09 May 2016 | PAR Amelie Blaustein Niddam

En exclusivité et en très petit comité nous avons eu la chance de nous entretenir avec le directeur du Théâtre de la Ville et du Festival d’Automne. Emmanuel Demarcy-Mota s’apprête à ouvrir une étrange période de deux ans où le Théâtre de la Ville deviendra le temps de lourds travaux le Théâtre dans la ville. L’Espace Cardin et 20 lieux accueilleront 100 programmes, dont des reprises alléchantes et l’arrivée de l’adoré Mohamed El Khatib aux côtés d’Israël Galvan et David Lescot comme artistes associés. Rencontre avec un directeur passionné.

Parlez moi des travaux, c’est la question qui nous passionne tous !
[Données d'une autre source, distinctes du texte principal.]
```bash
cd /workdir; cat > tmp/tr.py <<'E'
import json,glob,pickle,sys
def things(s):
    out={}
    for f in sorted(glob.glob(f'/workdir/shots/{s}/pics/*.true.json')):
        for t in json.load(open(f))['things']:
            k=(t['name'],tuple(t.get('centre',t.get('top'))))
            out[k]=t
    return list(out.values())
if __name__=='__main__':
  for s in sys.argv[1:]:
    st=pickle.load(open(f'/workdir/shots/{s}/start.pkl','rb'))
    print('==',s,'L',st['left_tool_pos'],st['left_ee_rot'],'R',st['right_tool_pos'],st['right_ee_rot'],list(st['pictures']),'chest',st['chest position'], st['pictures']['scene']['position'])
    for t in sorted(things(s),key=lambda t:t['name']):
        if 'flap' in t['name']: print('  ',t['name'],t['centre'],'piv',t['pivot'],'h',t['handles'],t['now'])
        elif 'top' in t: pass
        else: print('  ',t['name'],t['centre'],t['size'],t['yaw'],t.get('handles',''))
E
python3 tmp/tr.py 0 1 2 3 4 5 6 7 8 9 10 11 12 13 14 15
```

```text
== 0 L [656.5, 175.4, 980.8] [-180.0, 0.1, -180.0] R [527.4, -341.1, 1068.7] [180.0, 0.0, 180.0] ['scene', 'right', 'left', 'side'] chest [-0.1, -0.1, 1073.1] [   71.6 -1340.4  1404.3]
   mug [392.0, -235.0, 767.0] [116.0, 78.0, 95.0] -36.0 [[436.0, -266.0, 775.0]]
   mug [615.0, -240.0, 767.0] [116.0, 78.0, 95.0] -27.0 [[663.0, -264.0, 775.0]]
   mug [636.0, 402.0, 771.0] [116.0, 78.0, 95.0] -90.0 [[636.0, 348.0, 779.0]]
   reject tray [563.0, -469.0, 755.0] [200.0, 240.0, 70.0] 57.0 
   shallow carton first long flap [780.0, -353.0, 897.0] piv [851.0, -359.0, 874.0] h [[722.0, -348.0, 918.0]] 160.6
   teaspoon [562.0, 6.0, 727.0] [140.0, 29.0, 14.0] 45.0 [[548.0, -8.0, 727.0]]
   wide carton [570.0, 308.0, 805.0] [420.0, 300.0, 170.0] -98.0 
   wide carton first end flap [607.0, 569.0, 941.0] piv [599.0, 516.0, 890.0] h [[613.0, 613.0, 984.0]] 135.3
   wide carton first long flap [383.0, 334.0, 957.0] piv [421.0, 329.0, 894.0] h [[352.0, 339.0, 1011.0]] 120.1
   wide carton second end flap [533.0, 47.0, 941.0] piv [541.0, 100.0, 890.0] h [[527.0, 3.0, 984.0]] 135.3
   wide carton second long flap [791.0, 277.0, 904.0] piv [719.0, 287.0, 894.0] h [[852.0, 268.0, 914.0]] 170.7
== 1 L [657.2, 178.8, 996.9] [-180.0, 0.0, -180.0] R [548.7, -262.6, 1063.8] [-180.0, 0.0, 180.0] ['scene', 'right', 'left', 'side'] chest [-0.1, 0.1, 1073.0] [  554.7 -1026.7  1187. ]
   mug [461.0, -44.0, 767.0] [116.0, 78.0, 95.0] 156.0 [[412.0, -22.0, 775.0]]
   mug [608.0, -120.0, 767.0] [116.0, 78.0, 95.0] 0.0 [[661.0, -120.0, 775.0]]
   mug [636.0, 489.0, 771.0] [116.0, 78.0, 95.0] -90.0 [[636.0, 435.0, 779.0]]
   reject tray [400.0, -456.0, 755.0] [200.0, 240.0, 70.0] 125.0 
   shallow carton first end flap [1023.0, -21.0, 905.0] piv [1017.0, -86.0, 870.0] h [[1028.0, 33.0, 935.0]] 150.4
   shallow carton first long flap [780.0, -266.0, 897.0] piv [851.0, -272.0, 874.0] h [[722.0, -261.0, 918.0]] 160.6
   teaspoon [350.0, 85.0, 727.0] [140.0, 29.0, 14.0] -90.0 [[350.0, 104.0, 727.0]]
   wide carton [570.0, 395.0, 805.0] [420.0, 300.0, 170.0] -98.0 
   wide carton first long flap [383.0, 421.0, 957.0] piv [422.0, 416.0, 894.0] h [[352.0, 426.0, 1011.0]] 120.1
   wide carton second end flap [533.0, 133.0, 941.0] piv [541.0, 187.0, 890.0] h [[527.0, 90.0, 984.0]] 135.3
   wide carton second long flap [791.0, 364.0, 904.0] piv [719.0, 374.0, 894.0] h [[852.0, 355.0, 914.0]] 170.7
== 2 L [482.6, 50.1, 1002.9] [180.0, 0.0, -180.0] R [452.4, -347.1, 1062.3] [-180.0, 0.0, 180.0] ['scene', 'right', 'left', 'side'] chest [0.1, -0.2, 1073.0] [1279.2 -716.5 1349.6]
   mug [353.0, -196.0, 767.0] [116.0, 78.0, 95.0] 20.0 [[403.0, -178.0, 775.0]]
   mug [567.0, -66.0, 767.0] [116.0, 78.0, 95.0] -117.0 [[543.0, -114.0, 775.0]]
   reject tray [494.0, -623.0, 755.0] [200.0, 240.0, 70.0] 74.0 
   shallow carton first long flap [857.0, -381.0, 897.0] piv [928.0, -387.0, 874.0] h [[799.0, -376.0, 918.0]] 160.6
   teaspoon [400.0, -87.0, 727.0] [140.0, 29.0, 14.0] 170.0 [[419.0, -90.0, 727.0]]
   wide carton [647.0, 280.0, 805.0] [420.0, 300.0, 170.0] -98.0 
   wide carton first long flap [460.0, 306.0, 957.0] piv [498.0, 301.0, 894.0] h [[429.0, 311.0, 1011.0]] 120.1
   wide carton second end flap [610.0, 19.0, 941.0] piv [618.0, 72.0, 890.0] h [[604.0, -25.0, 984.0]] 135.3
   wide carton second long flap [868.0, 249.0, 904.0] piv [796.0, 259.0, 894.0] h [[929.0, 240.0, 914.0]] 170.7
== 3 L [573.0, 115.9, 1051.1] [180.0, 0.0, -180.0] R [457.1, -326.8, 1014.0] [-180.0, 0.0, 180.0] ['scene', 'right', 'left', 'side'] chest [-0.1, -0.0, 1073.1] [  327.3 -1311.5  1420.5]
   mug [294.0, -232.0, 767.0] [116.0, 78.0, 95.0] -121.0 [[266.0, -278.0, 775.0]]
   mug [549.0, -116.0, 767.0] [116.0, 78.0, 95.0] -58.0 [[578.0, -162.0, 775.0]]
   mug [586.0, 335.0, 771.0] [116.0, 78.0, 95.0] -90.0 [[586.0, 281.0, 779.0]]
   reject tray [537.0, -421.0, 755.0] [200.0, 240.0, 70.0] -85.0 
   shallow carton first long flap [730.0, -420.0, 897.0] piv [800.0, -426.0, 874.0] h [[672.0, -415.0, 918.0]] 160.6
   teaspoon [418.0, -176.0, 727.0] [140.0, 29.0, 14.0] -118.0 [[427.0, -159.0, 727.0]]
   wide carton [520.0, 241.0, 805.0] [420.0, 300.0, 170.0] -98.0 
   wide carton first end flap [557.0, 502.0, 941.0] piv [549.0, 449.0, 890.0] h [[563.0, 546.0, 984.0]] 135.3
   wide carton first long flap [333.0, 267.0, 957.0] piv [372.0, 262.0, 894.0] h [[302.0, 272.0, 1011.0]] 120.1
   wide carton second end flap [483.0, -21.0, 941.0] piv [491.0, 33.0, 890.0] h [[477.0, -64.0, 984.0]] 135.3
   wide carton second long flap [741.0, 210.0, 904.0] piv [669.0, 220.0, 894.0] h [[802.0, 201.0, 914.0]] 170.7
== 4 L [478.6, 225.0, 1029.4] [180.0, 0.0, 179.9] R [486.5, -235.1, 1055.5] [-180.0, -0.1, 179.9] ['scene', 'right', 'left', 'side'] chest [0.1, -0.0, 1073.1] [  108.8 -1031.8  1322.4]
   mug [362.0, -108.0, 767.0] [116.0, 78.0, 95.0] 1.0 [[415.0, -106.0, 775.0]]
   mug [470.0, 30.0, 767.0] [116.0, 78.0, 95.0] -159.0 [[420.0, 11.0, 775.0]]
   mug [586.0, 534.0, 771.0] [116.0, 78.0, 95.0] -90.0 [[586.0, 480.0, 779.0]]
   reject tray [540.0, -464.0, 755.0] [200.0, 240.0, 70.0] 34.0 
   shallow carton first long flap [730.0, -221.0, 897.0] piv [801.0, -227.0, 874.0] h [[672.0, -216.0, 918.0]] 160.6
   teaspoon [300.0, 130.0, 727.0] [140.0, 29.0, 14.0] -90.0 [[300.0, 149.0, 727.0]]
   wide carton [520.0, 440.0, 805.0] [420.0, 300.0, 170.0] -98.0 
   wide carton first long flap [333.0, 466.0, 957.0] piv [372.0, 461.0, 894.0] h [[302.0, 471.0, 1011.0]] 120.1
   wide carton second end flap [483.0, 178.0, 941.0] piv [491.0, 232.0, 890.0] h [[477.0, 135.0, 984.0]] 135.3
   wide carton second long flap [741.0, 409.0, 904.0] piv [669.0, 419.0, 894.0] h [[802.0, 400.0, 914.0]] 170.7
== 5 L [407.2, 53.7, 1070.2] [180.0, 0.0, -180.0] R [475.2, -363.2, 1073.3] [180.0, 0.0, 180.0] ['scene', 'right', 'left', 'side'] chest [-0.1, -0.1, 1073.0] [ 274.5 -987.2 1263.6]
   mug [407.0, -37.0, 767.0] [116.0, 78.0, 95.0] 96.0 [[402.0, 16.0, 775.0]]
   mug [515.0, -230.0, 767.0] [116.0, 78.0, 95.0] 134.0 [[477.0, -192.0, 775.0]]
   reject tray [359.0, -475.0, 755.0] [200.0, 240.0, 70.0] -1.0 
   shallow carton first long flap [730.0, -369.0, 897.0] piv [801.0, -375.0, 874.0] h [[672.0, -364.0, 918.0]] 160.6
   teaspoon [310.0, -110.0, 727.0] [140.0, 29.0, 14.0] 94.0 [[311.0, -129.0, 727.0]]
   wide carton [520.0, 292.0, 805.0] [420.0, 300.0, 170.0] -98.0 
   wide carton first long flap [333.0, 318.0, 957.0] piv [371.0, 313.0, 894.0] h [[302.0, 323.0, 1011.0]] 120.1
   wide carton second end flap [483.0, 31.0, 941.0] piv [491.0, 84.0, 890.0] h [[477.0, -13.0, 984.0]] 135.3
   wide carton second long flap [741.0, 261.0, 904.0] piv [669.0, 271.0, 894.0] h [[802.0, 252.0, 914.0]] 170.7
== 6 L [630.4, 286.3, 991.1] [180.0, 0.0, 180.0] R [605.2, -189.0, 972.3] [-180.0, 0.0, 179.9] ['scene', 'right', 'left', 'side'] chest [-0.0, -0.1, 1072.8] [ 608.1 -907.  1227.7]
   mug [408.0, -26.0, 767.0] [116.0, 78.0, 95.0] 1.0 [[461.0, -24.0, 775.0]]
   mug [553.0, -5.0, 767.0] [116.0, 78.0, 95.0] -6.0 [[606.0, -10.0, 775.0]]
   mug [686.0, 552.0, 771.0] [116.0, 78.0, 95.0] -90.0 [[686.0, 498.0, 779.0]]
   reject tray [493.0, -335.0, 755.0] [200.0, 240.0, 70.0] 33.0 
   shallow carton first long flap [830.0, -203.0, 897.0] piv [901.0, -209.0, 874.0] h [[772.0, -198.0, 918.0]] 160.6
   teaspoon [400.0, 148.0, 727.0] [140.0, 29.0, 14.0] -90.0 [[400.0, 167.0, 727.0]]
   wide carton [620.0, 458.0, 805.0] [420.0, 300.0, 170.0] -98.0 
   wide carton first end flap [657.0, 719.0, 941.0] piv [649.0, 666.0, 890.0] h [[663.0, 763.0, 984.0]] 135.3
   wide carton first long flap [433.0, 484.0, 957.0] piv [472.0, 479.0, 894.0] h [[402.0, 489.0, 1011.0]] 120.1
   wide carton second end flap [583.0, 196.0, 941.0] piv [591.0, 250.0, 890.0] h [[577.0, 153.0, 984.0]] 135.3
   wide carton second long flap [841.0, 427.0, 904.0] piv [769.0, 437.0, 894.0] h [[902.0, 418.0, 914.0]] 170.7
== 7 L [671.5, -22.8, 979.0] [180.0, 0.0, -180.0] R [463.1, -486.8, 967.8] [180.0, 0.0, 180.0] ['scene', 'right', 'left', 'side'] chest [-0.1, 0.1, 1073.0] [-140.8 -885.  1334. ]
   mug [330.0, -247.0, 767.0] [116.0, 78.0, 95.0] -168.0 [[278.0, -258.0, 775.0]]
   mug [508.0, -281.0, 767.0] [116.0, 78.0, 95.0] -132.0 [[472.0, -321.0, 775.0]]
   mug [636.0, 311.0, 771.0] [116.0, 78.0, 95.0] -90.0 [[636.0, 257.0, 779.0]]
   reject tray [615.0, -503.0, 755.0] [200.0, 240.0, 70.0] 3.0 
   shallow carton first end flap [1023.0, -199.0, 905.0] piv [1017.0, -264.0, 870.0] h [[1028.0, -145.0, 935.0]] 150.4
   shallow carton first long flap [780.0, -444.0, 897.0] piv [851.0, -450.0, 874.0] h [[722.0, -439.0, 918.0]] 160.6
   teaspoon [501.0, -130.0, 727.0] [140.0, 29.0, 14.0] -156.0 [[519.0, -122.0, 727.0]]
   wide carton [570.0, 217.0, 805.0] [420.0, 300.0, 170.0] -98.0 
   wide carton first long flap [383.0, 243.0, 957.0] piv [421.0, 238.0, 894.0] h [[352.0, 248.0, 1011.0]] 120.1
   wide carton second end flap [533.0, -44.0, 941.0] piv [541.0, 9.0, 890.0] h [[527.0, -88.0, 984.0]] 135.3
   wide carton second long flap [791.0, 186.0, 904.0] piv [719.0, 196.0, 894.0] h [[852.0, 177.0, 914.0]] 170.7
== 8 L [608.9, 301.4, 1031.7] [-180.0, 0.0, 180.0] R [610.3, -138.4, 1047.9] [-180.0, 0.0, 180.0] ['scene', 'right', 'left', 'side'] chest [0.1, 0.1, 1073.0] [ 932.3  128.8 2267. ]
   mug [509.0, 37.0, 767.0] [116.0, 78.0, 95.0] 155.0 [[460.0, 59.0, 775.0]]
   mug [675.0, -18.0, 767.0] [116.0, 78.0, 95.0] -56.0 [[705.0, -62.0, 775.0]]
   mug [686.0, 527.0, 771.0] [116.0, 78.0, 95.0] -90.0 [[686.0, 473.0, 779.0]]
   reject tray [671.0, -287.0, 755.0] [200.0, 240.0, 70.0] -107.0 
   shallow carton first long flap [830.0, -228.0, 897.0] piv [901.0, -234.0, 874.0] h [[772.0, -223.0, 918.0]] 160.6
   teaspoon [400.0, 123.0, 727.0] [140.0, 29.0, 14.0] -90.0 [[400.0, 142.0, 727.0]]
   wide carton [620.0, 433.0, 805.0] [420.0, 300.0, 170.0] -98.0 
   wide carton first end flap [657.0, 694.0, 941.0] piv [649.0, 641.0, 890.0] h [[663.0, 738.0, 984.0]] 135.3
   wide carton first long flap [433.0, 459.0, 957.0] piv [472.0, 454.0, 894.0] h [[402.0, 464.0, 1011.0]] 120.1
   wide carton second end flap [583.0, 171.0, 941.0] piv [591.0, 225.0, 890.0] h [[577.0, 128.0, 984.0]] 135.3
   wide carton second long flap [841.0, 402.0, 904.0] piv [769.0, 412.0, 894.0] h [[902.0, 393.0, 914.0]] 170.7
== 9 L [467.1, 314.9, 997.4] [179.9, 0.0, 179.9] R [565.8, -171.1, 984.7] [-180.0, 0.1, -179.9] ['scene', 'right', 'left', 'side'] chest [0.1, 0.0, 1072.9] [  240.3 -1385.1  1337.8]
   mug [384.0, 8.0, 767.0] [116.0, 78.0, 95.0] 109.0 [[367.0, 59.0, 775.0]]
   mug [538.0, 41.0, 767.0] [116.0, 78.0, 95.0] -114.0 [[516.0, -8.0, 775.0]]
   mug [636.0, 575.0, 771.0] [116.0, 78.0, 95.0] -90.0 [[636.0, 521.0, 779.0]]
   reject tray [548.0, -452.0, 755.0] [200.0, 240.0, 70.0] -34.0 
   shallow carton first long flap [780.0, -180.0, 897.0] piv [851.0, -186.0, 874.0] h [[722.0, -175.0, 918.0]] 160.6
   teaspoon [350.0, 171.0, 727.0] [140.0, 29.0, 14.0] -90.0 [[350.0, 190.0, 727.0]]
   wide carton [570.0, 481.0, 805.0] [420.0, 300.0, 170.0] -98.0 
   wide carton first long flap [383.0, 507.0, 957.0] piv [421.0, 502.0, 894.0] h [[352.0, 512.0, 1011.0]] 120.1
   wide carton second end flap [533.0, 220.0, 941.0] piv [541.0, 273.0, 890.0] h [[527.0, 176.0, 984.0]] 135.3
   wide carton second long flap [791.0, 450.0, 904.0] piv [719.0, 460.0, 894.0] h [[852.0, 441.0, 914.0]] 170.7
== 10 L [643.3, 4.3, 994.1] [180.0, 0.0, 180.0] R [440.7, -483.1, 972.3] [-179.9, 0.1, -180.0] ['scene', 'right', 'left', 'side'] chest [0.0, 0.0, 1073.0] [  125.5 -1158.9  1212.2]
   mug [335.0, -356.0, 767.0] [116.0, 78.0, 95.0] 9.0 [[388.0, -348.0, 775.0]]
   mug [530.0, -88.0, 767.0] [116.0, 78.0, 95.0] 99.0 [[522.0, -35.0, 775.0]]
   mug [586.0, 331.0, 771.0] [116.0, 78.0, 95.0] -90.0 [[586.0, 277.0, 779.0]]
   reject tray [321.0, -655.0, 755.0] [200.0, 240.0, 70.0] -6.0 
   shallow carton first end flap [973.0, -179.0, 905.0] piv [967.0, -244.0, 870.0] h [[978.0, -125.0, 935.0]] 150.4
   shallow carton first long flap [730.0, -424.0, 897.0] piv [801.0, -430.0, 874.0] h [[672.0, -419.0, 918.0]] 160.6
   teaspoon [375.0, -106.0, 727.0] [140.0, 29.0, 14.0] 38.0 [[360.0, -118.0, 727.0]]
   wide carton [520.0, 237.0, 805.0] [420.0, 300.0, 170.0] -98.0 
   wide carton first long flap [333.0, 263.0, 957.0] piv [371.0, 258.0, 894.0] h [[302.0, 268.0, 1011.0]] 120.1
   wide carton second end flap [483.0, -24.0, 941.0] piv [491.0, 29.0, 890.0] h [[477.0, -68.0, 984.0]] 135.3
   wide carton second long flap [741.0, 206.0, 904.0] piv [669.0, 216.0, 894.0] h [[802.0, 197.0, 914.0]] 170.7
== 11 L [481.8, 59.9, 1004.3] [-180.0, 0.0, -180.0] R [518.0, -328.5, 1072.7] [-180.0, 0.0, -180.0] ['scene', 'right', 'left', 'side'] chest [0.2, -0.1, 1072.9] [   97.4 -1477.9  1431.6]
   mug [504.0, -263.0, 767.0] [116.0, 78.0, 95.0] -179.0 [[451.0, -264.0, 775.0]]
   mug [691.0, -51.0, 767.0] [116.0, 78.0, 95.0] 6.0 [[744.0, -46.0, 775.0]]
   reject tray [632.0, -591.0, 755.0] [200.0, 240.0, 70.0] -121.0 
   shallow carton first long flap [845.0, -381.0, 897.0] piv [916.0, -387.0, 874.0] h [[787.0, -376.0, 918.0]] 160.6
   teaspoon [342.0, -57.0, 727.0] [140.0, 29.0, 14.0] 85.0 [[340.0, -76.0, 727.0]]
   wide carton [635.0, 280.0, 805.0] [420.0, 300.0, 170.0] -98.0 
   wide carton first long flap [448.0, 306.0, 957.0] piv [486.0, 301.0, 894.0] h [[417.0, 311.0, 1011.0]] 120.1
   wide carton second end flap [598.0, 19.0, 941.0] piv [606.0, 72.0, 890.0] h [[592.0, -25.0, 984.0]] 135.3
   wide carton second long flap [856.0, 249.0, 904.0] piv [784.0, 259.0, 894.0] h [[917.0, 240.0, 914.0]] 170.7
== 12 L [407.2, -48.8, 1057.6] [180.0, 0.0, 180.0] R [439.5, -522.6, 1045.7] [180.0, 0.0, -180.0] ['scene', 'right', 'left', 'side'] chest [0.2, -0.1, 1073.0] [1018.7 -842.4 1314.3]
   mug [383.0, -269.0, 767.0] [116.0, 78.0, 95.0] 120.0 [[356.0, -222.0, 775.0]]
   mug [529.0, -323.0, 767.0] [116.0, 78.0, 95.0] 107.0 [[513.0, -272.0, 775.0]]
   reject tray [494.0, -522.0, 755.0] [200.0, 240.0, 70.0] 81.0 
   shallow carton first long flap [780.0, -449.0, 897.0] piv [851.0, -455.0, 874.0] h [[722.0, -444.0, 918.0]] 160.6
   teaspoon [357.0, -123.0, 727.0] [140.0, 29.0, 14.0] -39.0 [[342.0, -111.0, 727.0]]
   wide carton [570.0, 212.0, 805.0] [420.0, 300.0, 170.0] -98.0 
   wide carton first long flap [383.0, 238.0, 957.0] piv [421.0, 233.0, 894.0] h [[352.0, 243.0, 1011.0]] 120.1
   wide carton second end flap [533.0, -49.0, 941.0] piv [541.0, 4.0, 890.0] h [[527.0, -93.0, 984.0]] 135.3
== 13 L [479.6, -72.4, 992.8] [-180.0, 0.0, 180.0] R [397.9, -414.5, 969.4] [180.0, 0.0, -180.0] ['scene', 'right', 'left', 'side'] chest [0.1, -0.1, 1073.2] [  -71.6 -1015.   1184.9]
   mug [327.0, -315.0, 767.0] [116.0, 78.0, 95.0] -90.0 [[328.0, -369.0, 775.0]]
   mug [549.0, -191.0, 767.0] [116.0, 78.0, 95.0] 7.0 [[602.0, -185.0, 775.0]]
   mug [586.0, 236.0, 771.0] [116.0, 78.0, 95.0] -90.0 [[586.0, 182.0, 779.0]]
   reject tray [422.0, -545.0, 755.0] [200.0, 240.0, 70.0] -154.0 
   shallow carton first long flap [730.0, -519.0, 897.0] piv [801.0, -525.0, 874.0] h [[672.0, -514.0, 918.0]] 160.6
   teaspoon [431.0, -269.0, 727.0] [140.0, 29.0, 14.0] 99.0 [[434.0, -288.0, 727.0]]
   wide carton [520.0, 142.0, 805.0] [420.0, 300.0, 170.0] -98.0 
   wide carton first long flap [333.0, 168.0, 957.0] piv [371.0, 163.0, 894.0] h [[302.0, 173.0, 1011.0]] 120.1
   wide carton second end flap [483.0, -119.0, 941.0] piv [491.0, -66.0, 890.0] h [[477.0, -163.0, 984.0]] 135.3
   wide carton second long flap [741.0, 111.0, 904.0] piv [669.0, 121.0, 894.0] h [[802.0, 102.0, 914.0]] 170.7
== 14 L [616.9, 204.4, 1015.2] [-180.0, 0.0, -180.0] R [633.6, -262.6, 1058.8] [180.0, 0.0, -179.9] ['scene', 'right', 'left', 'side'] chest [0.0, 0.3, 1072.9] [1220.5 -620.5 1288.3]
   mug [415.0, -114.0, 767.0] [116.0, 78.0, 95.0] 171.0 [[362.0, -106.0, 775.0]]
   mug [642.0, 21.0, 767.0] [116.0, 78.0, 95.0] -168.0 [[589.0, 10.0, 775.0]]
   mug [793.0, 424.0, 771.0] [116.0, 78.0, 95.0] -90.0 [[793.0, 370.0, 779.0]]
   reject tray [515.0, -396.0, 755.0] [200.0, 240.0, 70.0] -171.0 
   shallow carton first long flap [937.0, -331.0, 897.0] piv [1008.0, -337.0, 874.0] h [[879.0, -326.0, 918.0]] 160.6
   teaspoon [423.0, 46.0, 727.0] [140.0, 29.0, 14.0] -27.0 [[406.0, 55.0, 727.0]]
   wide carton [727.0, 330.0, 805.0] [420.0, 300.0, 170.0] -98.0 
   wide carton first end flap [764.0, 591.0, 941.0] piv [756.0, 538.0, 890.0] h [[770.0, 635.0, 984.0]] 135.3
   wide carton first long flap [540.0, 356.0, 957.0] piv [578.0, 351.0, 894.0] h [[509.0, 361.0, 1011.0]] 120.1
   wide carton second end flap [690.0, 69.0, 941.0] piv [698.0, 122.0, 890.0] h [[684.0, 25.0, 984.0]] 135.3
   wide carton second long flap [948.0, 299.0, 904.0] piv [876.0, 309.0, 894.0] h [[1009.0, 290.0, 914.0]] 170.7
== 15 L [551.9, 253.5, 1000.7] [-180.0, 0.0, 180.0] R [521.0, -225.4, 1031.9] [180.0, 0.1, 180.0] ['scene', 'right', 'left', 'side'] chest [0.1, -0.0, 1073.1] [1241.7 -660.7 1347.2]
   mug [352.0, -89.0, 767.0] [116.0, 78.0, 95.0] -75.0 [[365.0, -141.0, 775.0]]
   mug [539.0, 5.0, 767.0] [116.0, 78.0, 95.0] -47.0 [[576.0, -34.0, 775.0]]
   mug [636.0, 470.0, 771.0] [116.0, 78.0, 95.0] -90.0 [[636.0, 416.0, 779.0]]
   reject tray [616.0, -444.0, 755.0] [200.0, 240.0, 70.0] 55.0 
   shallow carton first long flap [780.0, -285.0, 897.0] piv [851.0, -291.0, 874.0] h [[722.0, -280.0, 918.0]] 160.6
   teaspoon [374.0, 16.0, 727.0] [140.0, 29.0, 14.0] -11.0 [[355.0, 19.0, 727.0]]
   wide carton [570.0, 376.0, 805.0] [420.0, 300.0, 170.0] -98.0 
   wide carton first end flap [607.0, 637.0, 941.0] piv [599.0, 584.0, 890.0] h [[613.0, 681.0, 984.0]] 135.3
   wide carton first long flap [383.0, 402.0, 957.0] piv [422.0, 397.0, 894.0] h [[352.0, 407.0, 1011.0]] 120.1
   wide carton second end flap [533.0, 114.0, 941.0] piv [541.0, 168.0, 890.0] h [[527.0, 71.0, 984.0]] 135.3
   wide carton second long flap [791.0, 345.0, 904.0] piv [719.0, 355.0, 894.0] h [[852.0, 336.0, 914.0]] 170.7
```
Cela faisait longtemps qu’il était question de faire des travaux au Théâtre de la Ville. Quand je suis arrivé en 2009 la question était posée, il y avait déjà eu des rapports qui étaient faits dès 2006. Depuis l’année de création du Théâtre de la Ville et de la destruction des salles à l’italienne, il n’y avait pas eu de travaux. Ils concernent des équipements techniques obsolètes, d’abord le plateau. Se pose la problématique d’accessibilité sur les décors et des mises aux normes obligatoires d’accessibilité pour les handicapés, toutes les formes de handicaps et ça c’est tout à fait normal. A partir de là, la réflexion s’est élargie avec la ville de Paris sur la nature même des travaux et des améliorations que l’on peut apporter tout en conservant la spécificité du Théâtre de la ville, le geste de Fabre et Perrottet c’est à dire ce grand gradin, cette grande salle qui sera conservée. Nous voulons être dans la continuité des 40 ans d’histoire du Théâtre de la Ville.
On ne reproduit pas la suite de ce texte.